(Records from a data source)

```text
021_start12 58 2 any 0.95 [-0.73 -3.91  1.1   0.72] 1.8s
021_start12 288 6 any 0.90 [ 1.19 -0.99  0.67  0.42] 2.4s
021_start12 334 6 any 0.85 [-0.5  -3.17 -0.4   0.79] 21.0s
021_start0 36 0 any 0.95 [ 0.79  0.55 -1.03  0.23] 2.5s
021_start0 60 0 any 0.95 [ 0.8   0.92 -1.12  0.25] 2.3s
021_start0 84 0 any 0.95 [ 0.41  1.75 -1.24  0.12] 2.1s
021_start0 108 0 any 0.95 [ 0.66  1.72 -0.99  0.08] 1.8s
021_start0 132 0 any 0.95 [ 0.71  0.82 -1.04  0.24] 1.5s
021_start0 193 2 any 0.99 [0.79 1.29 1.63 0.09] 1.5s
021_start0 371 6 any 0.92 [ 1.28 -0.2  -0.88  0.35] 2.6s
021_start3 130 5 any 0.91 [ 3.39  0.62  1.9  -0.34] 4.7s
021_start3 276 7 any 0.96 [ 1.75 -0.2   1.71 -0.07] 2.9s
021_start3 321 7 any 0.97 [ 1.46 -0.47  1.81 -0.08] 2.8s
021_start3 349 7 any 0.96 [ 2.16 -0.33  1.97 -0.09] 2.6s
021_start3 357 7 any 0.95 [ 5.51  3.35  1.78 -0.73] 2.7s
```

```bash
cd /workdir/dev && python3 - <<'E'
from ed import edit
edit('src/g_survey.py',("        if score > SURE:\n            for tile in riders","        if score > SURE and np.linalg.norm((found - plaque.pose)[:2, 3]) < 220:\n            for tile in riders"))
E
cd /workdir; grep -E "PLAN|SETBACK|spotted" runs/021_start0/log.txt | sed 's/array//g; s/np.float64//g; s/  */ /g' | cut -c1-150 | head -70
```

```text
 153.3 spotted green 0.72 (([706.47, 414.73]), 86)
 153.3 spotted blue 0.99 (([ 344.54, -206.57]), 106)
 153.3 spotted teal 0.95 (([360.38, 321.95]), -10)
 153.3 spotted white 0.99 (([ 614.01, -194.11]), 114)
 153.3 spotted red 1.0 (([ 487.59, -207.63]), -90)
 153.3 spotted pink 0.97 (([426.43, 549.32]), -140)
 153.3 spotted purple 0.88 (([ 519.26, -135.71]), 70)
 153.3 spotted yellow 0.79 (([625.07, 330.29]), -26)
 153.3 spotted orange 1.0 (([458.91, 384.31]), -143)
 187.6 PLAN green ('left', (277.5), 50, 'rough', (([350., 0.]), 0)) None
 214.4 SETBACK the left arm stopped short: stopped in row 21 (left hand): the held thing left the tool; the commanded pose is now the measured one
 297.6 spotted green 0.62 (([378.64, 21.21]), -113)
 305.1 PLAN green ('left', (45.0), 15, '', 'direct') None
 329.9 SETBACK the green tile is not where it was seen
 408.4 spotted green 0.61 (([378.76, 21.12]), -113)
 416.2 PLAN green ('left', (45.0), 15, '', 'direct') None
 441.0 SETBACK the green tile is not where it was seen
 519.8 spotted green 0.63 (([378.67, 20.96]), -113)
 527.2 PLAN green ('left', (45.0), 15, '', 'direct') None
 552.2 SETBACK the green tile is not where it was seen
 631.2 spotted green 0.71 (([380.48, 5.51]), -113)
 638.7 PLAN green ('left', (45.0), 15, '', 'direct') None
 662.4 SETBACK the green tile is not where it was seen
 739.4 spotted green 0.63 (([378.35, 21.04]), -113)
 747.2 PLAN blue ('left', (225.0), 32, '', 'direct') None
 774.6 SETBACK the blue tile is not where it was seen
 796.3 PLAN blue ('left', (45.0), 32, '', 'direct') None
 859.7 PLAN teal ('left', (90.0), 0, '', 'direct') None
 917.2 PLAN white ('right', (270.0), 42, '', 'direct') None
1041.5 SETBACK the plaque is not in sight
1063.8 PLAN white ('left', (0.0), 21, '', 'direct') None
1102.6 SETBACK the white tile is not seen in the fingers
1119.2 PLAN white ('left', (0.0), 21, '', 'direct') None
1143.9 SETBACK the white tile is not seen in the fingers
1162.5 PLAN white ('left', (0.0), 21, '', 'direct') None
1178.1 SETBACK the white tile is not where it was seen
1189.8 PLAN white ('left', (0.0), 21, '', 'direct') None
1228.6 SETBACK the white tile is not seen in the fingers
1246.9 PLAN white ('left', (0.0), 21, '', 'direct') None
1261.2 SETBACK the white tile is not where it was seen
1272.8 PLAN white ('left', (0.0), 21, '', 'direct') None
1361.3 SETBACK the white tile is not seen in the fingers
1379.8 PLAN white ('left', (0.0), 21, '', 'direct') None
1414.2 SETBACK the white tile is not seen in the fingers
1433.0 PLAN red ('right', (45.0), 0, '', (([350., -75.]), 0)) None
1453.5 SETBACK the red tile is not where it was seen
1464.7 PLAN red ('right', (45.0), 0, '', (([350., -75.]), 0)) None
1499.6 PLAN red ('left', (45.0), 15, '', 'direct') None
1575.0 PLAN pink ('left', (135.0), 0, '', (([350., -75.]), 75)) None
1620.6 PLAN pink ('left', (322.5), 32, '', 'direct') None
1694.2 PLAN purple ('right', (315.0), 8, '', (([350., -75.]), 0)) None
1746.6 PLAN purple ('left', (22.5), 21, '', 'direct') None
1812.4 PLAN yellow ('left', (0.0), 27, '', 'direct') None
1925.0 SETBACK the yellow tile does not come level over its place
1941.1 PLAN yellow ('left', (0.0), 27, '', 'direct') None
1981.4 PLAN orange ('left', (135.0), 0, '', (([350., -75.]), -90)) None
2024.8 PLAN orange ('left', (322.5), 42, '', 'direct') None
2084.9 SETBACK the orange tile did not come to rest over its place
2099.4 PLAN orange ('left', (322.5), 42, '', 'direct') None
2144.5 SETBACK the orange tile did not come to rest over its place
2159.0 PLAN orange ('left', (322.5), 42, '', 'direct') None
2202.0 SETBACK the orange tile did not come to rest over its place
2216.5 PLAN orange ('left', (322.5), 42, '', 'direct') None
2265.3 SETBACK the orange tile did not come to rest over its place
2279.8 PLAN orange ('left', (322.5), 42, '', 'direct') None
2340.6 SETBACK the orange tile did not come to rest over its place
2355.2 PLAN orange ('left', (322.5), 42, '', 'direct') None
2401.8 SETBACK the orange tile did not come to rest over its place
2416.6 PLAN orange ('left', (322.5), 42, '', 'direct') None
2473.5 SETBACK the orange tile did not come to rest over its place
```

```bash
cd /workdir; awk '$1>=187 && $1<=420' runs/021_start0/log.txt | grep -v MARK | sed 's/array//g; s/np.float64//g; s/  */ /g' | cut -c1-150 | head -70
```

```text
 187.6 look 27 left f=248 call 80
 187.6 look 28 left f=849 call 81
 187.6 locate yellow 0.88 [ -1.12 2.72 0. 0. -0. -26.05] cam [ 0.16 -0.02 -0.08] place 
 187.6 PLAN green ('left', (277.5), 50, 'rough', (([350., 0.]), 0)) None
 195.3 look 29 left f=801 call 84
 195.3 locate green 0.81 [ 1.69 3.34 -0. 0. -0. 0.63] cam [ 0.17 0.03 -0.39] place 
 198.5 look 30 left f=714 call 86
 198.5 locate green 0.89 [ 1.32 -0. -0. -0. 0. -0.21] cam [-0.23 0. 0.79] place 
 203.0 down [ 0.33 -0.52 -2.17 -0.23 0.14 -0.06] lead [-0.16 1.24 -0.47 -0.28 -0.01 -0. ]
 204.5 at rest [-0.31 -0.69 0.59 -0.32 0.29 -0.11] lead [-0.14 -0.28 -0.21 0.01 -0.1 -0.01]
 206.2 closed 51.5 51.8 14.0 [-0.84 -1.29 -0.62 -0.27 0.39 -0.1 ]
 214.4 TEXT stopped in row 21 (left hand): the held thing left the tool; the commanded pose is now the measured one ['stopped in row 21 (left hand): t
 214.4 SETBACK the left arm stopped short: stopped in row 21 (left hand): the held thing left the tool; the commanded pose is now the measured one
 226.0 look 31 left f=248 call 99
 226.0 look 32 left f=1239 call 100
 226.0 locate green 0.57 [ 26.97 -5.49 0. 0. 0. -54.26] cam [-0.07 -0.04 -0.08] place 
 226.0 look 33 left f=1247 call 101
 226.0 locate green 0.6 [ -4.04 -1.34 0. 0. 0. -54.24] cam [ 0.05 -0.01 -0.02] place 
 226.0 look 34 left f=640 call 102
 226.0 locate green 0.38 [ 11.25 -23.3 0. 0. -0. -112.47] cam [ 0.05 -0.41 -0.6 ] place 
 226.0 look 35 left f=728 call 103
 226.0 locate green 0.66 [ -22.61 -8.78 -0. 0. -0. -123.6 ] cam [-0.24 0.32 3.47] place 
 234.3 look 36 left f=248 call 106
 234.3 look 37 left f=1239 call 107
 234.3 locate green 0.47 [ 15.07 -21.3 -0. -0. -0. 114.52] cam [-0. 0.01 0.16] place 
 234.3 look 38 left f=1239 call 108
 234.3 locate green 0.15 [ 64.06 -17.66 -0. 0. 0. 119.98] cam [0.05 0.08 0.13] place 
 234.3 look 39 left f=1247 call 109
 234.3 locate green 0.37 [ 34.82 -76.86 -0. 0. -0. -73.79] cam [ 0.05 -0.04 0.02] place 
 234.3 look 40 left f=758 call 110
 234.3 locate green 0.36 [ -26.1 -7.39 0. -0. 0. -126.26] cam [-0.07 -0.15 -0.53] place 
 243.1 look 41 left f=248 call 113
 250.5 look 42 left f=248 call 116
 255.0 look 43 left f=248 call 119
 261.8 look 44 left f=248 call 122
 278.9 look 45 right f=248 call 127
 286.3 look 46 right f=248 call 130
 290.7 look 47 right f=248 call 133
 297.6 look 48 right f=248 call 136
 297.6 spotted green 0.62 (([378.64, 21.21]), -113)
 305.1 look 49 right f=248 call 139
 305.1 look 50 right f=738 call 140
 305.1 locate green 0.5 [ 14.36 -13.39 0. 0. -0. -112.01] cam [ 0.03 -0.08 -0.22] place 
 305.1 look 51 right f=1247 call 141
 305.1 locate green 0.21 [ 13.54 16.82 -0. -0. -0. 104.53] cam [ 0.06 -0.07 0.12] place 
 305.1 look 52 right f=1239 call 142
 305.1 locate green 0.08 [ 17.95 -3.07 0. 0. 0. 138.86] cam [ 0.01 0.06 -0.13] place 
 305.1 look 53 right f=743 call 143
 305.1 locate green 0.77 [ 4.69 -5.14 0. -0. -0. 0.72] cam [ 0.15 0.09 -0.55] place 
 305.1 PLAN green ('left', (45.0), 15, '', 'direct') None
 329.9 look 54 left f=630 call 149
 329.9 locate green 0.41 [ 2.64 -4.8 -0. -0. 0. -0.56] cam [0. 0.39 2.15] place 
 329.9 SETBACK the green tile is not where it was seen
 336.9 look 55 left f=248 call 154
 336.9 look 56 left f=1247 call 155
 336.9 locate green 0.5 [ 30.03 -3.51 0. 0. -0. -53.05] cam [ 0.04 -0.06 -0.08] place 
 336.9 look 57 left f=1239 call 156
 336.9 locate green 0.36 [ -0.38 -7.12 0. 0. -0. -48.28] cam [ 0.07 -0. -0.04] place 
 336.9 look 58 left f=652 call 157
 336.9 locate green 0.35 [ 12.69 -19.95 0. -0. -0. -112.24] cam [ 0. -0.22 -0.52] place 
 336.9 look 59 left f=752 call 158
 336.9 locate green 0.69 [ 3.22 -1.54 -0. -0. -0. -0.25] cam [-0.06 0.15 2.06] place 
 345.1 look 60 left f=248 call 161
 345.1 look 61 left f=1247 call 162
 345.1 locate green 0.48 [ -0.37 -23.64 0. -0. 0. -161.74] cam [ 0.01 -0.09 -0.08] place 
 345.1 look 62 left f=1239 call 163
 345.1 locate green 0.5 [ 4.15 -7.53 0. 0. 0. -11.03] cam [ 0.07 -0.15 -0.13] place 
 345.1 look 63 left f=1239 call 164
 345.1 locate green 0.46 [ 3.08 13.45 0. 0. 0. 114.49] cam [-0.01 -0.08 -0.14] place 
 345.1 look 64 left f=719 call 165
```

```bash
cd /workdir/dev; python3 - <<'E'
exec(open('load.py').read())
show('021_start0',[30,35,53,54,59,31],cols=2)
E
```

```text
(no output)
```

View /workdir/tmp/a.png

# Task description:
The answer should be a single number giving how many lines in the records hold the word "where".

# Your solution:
9